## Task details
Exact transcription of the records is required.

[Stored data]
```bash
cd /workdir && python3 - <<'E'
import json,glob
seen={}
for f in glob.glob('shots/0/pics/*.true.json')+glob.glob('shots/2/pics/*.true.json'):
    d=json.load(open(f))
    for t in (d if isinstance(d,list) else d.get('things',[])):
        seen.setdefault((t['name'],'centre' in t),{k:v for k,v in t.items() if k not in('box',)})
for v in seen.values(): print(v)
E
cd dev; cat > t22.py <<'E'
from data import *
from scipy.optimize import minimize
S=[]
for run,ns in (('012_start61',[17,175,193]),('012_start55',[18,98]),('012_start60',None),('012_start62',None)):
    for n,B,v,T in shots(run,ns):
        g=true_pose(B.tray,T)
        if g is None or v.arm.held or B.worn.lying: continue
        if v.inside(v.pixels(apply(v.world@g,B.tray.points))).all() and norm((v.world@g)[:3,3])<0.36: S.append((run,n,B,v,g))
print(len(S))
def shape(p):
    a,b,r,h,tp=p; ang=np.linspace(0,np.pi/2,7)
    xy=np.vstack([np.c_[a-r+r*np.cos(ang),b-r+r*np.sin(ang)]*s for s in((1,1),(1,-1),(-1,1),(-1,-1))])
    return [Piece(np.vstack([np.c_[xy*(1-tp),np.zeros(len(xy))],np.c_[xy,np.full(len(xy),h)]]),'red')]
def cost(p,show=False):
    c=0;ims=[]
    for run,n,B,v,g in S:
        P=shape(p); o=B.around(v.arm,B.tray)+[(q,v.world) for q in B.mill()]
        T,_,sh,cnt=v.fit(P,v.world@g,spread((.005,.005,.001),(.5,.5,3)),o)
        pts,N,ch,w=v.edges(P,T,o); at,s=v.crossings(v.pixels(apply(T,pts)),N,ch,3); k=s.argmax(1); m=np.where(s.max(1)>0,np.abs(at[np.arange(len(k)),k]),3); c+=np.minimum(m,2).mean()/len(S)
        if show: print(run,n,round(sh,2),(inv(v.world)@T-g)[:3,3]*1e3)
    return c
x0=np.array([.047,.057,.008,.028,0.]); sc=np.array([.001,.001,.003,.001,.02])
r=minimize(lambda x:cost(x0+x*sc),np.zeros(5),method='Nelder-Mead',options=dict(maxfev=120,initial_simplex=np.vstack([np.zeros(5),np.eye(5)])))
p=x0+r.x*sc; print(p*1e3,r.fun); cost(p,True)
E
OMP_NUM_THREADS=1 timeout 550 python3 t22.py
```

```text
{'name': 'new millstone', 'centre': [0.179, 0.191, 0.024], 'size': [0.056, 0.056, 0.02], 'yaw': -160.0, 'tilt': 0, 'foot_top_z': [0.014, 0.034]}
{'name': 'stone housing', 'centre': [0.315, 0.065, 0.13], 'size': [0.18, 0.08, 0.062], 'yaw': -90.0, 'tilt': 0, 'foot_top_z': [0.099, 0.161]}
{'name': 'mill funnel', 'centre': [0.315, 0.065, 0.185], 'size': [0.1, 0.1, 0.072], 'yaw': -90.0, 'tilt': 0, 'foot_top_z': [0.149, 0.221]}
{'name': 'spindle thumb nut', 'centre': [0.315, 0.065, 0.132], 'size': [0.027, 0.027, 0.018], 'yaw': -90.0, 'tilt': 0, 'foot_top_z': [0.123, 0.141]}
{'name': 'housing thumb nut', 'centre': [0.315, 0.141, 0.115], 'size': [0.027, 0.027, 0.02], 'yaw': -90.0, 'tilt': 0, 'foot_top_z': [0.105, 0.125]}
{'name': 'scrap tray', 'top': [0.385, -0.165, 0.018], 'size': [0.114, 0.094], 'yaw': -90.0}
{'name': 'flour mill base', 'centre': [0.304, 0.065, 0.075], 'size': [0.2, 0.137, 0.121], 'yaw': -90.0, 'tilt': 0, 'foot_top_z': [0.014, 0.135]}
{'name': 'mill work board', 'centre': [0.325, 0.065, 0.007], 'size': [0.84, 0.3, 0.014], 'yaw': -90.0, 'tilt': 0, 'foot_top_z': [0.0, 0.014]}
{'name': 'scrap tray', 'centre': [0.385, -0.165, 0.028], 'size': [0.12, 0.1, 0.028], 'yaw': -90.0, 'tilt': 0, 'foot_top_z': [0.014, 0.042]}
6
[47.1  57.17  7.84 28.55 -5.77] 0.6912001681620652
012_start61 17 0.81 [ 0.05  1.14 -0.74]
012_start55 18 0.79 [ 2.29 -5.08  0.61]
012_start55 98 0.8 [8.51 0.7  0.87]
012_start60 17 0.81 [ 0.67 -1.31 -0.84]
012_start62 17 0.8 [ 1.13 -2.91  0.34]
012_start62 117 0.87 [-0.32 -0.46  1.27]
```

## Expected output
```bash
cd /workdir && python3 - <<'E'
import json,glob
seen={}
for f in glob.glob('shots/0/pics/*.true.json')+glob.glob('shots/2/pics/*.true.json'):
    d=json.load(open(f))
    for t in (d if isinstance(d,list) else d.get('things',[])):
        seen.setdefault((t['name'],'centre' in t),{k:v for k,v in t.items() if k not in('box',)})
for v in seen.values(): print(v)
E
cd dev; cat > t22.py <<'E'
from data import *
from scipy.optimize import minimize
S=[]
for run,ns in (('012_start61',[17,175,193]),('012_start55',[18,98]),('012_start60',None),('012_start62',None)):
    for n,B,v,T in shots(run,ns):
        g=true_pose(B.tray,T)
        if g is None or v.arm.held or B.worn.lying: continue
        if v.inside(v.pixels(apply(v.world@g,B.tray.points))).all() and norm((v.world@g)[:3,3])<0.36: S.append((run,n,B,v,g))
print(len(S))
def shape(p):
    a,b,r,h,tp=p; ang=np.linspace(0,np.pi/2,7)
    xy=np.vstack([np.c_[a-r+r*np.cos(ang),b-r+r*np.sin(ang)]*s for s in((1,1),(1,-1),(-1,1),(-1,-1))])
    return [Piece(np.vstack([np.c_[xy*(1-tp),np.zeros(len(xy))],np.c_[xy,np.full(len(xy),h)]]),'red')]
def cost(p,show=False):
    c=0;ims=[]
    for run,n,B,v,g in S:
        P=shape(p); o=B.around(v.arm,B.tray)+[(q,v.world) for q in B.mill()]
        T,_,sh,cnt=v.fit(P,v.world@g,spread((.005,.005,.001),(.5,.5,3)),o)
        pts,N,ch,w=v.edges(P,T,o); at,s=v.crossings(v.pixels(apply(T,pts)),N,ch,3); k=s.argmax(1); m=np.where(s.max(1)>0,np.abs(at[np.arange(len(k)),k]),3); c+=np.minimum(m,2).mean()/len(S)
        if show: print(run,n,round(sh,2),(inv(v.world)@T-g)[:3,3]*1e3)
    return c
x0=np.array([.047,.057,.008,.028,0.]); sc=np.array([.001,.001,.003,.001,.02])
r=minimize(lambda x:cost(x0+x*sc),np.zeros(5),method='Nelder-Mead',options=dict(maxfev=120,initial_simplex=np.vstack([np.zeros(5),np.eye(5)])))
p=x0+r.x*sc; print(p*1e3,r.fun); cost(p,True)
E
OMP_NUM_THREADS=1 timeout 550 python3 t22.py
```

```text
{'name': 'new millstone', 'centre': [0.179, 0.191, 0.024], 'size': [0.056, 0.056, 0.02], 'yaw': -160.0, 'tilt': 0, 'foot_top_z': [0.014, 0.034]}
{'name': 'stone housing', 'centre': [0.315, 0.065, 0.13], 'size': [0.18, 0.08, 0.062], 'yaw': -90.0, 'tilt': 0, 'foot_top_z': [0.099, 0.161]}
{'name': 'mill funnel', 'centre': [0.315, 0.065, 0.185], 'size': [0.1, 0.1, 0.072], 'yaw': -90.0, 'tilt': 0, 'foot_top_z': [0.149, 0.221]}
{'name': 'spindle thumb nut', 'centre': [0.315, 0.065, 0.132], 'size': [0.027, 0.027, 0.018], 'yaw': -90.0, 'tilt': 0, 'foot_top_z': [0.123, 0.141]}
{'name': 'housing thumb nut', 'centre': [0.315, 0.141, 0.115], 'size': [0.027, 0.027, 0.02], 'yaw': -90.0, 'tilt': 0, 'foot_top_z': [0.105, 0.125]}
{'name': 'scrap tray', 'top': [0.385, -0.165, 0.018], 'size': [0.114, 0.094], 'yaw': -90.0}
{'name': 'flour mill base', 'centre': [0.304, 0.065, 0.075], 'size': [0.2, 0.137, 0.121], 'yaw': -90.0, 'tilt': 0, 'foot_top_z': [0.014, 0.135]}
{'name': 'mill work board', 'centre': [0.325, 0.065, 0.007], 'size': [0.84, 0.3, 0.014], 'yaw': -90.0, 'tilt': 0, 'foot_top_z': [0.0, 0.014]}
{'name': 'scrap tray', 'centre': [0.385, -0.165, 0.028], 'size': [0.12, 0.1, 0.028], 'yaw': -90.0, 'tilt': 0, 'foot_top_z': [0.014, 0.042]}
6
[47.1  57.17  7.84 28.55 -5.77] 0.6912001681620652
012_start61 17 0.81 [ 0.05  1.14 -0.74]
012_start55 18 0.79 [ 2.29 -5.08  0.61]
012_start55 98 0.8 [8.51 0.7  0.87]
012_start60 17 0.81 [ 0.67 -1.31 -0.84]
012_start62 17 0.8 [ 1.13 -2.91  0.34]
012_start62 117 0.87 [-0.32 -0.46  1.27]
```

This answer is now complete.